A solid third-quarter from business media group Informa has kept it on track to hit full year results, with its events business strength counterbalancing weaker business intelligence performance.

Business intelligence was weaker than forecast, with organic revenue declining 7.1% over the last nine months, worsening from the 6.6% fall in the first half of the year.

Overall group trading was kept on track thanks to strong growth from the global events business, where organic growth of 7.9% over the first nine months of the year, underpinned by further positive momentum in exhibitions, and accelerating from the 7% growth in the first half.

Academic publishing was "robust" and in line with expectations, with organic sales up 3.9% in nine months, slightly ahead of the 3.8% growth in the first six months. The bankruptcy of subscription agent Swets is disruptive to this market, supplying 6.7% of sales last year, but Informa has quickly switched to other agents.

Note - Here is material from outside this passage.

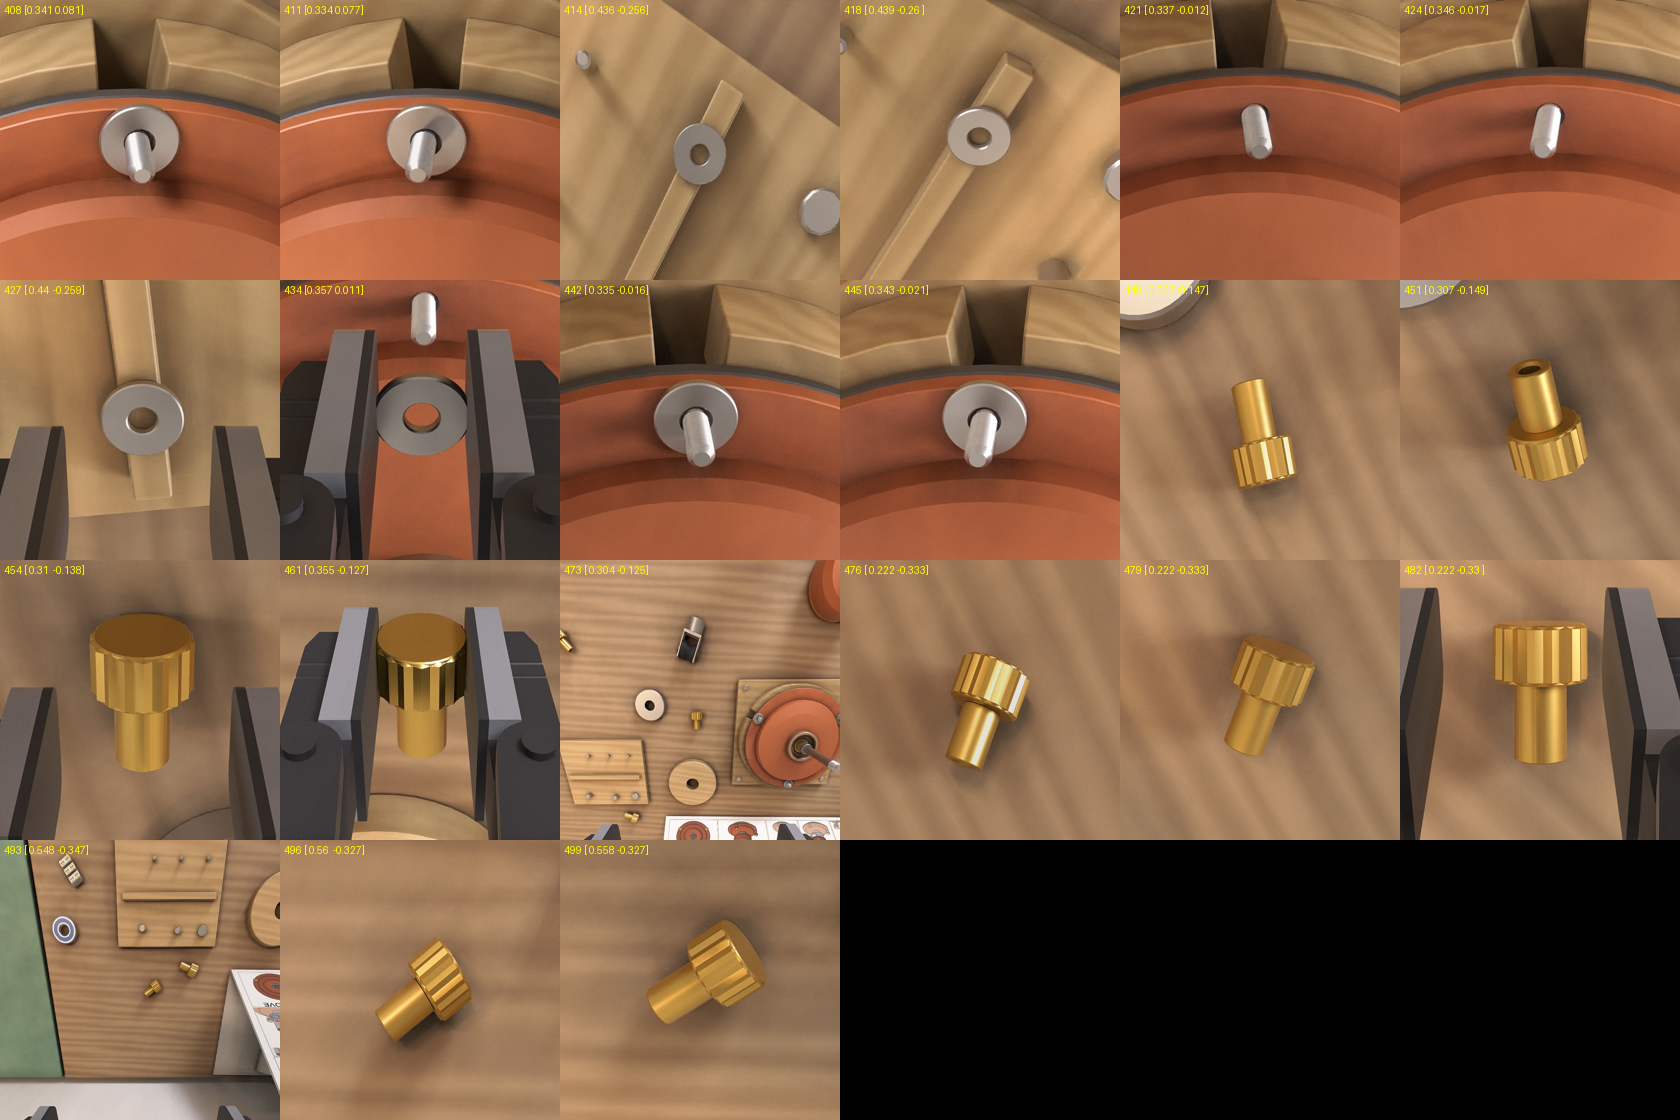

"Informa is performing to plan following nine months of consistent trading from our balanced mix of businesses and strong returns from our targeted acquisition strategy," said chief executive officer Stephen Carter.

He said the new programme of "Measured Change" across the group has delivered increased operational focus in business intelligence, which, together with robust performances from the other two divisions, "should enable us to meet our full-year earnings expectations".

Further forward, management intend to speed the pace of growth under a "growth acceleration plan" announced in July.

"Despite the current macro-economic and geopolitical uncertainty in the wider business environment, this is expected to deliver growth across all our divisions over time and generate valuable returns for shareholders," Carter said.

Broker Numis said the solid result firmly underpinned its full year estimates, with recent currency moves "providing a little buffer" if current sterling-dollar levels are retained until the end of the year.

"All in, no major surprises in this statement, we do not expect to change forecasts at this stage, recent currency moves provide a little buffer to current estimates that feel well underpinned with this in line the third quarter."

Investec was a little more cautious, despite plenty of implied upside to its target price, due to execution risk under a relatively untested new chief, some strategic work still to do and a lack of new positive catalysts in the sector.

Analysts noted some clouds above the events division, with European conferences still weak, no mention of Africa conferences in light of Ebola, and a tough fourth quarter ahead as no big events are due to run now.